28Du patrimoine muséal aux sites archéologiques, la filiation est facile. La dernière section, consacrée à la géomatique et à ses applications, débute précisément par une analyse de visibilité depuis le site archéologique de Chèvremont, due à Muriel Van Ruymbeke et Gilles-Antoine Nys. Cette contribution témoigne de l’intérêt de la géomatique en tant que vecteur d’idéation dans de multiples champs disciplinaires, comme Marc Binard et Yves Cornet l’ont si souvent démontré.

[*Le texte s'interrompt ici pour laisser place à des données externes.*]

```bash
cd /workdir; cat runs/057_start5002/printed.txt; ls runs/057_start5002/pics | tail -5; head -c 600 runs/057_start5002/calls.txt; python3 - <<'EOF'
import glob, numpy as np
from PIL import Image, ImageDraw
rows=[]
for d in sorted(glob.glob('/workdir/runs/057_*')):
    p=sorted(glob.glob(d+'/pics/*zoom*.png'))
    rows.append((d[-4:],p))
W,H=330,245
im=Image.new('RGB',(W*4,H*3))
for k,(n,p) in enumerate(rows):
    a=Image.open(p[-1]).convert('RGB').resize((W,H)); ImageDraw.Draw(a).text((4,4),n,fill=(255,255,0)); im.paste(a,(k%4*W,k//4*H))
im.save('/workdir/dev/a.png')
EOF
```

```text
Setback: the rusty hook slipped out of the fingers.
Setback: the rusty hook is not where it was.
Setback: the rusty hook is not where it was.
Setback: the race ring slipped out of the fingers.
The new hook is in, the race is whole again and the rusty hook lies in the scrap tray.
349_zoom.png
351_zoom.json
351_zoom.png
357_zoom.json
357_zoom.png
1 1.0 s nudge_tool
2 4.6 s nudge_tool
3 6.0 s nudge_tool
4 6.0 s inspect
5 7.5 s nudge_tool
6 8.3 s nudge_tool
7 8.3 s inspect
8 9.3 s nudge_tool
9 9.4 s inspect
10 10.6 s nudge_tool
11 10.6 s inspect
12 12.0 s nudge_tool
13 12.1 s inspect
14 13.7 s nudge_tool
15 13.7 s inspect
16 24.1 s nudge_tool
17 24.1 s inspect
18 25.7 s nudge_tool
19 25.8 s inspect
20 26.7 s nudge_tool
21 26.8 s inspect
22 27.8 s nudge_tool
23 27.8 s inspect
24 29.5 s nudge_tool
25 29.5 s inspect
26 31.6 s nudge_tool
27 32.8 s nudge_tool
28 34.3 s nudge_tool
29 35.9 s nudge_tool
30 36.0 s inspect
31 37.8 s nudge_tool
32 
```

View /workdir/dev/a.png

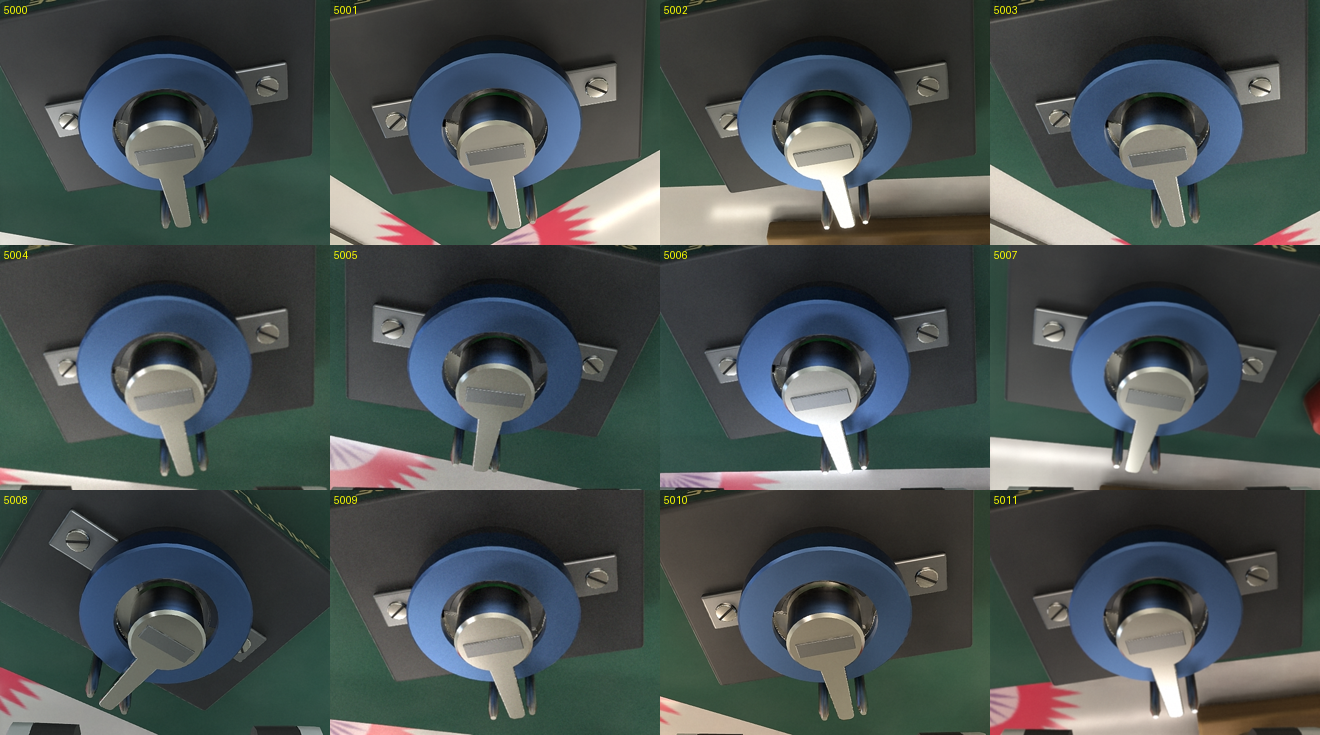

C’est un autre champ d’applications qui est illustré par la communication de Jean-Paul Kazprzyk et Nadia Poncelet : celui de l’analyse de risque par les services d’urgence. L’exploitation des ressources de l’analyse décisionnelle sur des entrepôts de données à la structure complexe – données géographiques et non géographiques ; données géographiques raster et vectorielles – permet d’offrir des solutions originales, opérationnelles et en ligne aux services d’urgence. Visualiser des données géographiques, c’est faire une ou des cartes, éventuellement rassemblées dans un atlas. Mais réaliser et garantir la mise à jour d’un atlas sur le Web est un autre enjeu, surtout si la portée de l’atlas est nationale et si les objectifs sont tant didactiques que décisionnels. L’historique de l’élaboration de la dernière édition de l’Atlas national de Belgique – et de sa version numérique en particulier à laquelle Marc Binard a largement contribué – fait l’objet d’un article signé par Charline Dubois et Étienne Van Hecke, deux auteurs intimement liés au projet. La dernière section de ce bulletin se clôture par une sorte d’article collégial, pour lequel les membres de l’Unité de Géomatique – Gilles-Antoine Nys, Charline Dubois, Céline Goffin, Pierre Hallot, Jean-Paul Kasprzyk, Mathieu Treffer et Roland Billen – ont tenu à faire part d’une expérience quotidienne de l’Unité : un travail d’expertise sur la problématique de la qualité des données géographiques à l’intention des pouvoirs publics. Une façon de rappeler à Marc Binard et Yves Cornet les habitudes du travail en équipe auquel ils ont si fréquemment participé.